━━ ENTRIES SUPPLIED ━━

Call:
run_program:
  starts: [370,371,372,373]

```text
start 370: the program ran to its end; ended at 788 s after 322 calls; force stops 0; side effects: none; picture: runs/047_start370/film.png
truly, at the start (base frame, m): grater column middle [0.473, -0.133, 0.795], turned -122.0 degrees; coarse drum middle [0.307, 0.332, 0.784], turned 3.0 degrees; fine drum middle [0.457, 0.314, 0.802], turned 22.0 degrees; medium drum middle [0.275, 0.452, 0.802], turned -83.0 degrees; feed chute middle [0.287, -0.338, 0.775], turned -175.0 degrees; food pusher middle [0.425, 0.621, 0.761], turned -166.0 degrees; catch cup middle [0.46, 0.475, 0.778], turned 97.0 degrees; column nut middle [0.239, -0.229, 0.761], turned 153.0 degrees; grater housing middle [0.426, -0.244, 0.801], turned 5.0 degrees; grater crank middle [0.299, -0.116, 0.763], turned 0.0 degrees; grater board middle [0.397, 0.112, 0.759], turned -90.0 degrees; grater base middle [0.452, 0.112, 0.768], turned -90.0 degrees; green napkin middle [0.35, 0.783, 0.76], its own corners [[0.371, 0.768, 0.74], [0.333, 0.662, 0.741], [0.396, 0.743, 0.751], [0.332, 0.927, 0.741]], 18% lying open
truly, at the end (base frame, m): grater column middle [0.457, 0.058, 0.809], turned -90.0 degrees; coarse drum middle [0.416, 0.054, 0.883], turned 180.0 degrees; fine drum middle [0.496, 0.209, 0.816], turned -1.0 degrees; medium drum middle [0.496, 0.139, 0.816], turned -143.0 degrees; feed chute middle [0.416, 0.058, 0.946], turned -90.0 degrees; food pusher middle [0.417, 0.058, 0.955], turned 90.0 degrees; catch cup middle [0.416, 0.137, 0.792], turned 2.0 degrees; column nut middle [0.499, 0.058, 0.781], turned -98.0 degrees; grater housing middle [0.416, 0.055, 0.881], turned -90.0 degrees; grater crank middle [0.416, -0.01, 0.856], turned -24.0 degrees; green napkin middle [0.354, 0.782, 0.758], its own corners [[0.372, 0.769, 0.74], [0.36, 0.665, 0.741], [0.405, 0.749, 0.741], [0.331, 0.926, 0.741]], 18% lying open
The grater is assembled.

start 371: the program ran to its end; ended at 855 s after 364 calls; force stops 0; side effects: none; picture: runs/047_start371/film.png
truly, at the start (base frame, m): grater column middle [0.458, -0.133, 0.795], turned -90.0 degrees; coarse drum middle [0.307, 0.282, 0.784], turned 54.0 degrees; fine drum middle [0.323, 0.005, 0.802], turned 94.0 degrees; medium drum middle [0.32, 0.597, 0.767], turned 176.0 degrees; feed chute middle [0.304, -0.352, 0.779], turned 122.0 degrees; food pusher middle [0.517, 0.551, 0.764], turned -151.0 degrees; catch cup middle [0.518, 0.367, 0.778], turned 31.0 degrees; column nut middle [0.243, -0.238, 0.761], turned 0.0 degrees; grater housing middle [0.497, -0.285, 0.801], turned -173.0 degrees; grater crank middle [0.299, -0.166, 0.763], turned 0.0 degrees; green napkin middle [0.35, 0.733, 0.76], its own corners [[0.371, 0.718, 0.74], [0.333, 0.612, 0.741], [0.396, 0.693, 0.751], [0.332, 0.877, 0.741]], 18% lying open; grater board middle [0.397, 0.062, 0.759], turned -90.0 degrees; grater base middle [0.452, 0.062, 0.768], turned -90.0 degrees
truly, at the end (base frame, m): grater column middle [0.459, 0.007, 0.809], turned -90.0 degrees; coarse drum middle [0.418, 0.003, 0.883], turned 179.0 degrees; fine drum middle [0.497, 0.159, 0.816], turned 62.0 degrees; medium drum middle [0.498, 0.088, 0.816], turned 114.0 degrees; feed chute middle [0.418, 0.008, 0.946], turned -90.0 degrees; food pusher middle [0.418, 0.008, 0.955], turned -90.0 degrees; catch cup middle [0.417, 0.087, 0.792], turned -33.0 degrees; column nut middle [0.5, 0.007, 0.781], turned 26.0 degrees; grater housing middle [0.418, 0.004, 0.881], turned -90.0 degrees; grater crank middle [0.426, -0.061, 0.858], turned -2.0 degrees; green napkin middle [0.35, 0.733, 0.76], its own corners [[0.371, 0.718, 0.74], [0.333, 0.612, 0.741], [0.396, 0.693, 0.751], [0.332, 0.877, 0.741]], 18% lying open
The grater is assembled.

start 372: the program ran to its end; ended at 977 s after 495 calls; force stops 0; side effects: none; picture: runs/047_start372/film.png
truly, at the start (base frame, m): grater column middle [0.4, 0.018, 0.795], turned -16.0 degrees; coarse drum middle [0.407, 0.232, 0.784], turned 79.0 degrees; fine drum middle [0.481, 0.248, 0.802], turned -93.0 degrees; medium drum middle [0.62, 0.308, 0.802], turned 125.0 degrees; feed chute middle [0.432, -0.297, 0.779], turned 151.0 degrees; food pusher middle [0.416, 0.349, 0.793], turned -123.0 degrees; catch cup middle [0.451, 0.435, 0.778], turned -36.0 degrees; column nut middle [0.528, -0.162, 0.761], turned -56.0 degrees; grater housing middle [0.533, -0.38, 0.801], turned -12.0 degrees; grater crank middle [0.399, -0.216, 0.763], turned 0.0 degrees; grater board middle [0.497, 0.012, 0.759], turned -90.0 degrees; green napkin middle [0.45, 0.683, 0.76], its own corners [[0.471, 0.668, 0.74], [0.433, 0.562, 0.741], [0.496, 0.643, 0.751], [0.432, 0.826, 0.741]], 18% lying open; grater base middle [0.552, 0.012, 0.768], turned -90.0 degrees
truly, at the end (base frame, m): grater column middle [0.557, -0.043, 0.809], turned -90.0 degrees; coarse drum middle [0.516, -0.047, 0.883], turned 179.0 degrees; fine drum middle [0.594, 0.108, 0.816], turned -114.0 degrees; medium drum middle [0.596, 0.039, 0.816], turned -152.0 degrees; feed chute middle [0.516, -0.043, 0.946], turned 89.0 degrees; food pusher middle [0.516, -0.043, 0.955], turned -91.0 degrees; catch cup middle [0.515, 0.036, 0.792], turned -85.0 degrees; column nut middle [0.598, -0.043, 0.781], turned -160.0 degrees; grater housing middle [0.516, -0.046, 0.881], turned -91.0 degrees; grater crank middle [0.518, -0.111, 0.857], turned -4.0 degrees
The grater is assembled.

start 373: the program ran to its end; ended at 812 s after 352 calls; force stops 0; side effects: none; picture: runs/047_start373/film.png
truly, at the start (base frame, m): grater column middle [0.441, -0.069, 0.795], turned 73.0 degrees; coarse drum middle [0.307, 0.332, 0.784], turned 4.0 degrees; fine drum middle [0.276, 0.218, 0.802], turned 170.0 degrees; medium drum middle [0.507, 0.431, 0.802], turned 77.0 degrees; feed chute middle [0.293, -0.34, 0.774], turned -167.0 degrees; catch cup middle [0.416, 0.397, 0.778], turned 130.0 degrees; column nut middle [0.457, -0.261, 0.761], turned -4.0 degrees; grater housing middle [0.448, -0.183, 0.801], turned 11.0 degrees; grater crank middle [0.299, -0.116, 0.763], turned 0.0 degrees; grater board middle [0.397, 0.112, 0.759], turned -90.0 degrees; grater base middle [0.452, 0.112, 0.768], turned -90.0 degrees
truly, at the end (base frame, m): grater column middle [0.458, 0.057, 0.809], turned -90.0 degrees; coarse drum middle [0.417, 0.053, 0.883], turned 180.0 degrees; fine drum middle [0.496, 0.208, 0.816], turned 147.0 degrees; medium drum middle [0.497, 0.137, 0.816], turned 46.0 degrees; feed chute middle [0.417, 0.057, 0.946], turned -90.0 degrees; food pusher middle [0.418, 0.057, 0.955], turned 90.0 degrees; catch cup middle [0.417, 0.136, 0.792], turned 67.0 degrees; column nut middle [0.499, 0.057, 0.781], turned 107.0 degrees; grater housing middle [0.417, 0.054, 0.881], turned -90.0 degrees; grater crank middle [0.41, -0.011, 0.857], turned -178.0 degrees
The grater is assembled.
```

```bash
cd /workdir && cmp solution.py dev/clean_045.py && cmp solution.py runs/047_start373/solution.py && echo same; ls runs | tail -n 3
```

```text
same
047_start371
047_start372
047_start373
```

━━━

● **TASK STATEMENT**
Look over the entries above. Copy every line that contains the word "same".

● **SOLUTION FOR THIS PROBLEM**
cd /workdir && cmp solution.py dev/clean_045.py && cmp solution.py runs/047_start373/solution.py && echo same; ls runs | tail -n 3
same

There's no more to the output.